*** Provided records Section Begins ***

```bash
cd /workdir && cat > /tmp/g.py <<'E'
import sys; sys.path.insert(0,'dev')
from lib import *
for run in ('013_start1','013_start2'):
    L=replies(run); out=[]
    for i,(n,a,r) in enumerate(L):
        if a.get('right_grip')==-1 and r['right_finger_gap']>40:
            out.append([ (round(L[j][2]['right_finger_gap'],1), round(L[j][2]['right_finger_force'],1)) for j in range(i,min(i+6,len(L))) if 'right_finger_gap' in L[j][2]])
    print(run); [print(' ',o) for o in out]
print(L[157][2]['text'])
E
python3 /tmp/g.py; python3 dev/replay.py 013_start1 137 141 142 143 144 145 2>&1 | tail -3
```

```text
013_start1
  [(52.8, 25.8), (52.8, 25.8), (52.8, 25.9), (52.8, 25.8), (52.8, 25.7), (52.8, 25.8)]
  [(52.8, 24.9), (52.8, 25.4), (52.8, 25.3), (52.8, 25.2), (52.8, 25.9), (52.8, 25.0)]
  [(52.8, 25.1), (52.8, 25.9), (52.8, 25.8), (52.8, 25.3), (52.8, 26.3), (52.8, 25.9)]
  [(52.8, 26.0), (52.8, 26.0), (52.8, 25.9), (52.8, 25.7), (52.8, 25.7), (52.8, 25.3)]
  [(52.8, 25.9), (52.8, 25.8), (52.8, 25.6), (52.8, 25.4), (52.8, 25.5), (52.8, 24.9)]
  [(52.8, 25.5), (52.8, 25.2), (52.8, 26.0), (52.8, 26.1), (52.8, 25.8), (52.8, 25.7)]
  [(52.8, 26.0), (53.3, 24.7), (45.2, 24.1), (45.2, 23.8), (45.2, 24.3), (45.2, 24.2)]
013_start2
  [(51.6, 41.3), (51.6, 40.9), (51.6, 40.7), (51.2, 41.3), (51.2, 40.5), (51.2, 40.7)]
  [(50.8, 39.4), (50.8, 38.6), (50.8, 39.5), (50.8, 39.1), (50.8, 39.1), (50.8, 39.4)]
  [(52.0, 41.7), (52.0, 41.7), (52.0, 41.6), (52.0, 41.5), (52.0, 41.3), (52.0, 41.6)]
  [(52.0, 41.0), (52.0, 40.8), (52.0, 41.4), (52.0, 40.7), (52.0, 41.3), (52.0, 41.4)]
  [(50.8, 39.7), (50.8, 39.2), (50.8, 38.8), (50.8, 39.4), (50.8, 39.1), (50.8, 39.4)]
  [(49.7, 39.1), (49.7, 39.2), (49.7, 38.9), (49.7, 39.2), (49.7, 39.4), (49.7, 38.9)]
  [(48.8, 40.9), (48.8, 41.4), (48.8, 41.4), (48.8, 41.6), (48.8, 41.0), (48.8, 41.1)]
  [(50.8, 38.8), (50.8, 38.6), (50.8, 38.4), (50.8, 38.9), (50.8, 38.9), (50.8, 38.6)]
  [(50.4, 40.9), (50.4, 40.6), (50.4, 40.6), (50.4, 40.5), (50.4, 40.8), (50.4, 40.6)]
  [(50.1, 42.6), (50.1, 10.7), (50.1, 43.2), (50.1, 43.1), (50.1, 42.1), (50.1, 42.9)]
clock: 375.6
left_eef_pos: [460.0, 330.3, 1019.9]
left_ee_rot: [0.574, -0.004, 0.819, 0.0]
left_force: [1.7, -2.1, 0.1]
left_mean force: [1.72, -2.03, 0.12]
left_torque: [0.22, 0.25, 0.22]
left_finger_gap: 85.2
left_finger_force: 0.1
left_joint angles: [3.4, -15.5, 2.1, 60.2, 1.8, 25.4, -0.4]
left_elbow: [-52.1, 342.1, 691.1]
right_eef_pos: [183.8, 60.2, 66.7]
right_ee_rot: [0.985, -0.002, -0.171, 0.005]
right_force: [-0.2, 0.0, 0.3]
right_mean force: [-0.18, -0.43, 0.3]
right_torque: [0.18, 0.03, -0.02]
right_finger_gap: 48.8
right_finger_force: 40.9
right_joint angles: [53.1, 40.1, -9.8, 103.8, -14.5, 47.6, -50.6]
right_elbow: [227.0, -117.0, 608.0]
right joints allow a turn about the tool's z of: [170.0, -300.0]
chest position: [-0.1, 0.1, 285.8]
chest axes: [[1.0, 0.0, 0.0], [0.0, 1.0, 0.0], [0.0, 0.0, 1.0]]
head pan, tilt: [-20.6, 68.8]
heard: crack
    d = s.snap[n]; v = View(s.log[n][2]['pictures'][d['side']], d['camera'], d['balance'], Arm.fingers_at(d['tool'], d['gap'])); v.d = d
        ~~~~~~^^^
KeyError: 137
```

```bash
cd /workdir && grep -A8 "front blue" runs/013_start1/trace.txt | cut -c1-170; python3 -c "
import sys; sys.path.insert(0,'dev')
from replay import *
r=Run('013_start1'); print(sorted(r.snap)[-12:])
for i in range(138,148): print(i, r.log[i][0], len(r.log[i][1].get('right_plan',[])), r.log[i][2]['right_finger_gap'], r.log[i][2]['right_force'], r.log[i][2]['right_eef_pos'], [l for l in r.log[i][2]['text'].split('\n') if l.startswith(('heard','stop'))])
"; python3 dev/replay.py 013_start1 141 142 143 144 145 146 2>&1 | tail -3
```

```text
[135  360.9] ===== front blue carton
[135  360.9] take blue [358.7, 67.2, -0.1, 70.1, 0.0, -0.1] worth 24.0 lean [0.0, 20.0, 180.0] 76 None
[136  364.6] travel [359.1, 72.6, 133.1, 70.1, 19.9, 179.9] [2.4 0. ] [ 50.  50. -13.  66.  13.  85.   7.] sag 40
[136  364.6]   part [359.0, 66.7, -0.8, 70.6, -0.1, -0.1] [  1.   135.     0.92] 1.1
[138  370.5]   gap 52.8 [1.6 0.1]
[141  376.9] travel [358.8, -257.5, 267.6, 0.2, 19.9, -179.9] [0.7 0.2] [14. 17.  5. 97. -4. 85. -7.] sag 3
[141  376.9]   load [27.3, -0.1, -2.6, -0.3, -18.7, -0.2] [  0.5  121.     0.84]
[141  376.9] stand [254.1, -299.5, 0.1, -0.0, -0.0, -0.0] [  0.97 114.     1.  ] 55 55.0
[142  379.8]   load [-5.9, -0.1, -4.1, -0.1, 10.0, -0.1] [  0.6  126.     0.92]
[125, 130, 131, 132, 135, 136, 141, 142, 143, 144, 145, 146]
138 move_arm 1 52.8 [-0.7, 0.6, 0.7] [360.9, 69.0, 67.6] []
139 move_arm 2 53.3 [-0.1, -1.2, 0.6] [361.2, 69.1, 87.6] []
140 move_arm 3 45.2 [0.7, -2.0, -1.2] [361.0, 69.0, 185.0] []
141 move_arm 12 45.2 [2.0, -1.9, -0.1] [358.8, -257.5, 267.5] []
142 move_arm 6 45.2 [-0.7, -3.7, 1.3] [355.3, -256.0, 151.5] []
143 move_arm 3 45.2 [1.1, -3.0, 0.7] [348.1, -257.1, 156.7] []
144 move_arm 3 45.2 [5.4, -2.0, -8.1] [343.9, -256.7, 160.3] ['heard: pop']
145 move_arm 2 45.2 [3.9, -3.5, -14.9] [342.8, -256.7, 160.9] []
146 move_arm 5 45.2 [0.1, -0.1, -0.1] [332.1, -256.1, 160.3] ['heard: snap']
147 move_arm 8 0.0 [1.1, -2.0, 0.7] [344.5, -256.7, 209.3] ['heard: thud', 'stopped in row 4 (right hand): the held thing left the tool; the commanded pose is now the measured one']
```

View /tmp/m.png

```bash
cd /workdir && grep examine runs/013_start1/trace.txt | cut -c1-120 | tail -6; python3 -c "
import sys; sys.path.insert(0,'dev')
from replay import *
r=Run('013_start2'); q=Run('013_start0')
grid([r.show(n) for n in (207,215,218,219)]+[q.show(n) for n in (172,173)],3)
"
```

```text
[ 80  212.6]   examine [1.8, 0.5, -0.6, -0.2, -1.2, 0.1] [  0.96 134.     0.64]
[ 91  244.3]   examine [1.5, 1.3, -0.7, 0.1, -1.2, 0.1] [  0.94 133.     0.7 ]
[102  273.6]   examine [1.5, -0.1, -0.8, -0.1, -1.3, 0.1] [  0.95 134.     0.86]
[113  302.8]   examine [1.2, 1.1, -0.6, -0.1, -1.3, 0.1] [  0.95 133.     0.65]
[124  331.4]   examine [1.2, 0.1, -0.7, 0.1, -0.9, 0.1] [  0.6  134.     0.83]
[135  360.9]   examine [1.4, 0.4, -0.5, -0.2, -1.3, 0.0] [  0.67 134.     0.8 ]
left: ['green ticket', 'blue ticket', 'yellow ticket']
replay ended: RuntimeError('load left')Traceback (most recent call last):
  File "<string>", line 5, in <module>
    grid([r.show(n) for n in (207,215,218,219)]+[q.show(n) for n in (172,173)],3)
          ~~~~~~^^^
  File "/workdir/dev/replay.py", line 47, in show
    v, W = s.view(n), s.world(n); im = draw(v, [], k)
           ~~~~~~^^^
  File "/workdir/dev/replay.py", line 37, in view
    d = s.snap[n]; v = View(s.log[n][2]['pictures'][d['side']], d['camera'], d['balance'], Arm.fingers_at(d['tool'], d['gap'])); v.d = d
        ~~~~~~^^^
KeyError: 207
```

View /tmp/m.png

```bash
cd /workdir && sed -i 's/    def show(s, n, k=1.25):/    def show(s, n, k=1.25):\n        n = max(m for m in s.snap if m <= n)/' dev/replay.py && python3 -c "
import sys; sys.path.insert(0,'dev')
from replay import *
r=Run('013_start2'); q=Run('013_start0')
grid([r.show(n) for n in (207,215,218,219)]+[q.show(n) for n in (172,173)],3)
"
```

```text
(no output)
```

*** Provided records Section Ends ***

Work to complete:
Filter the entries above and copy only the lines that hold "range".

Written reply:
            out.append([ (round(L[j][2]['right_finger_gap'],1), round(L[j][2]['right_finger_force'],1)) for j in range(i,min(i+6,len(L))) if 'right_finger_gap' in L[j][2]])
for i in range(138,148): print(i, r.log[i][0], len(r.log[i][1].get('right_plan',[])), r.log[i][2]['right_finger_gap'], r.log[i][2]['right_force'], r.log[i][2]['right_eef_pos'], [l for l in r.log[i][2]['text'].split('\n') if l.startswith(('heard','stop'))])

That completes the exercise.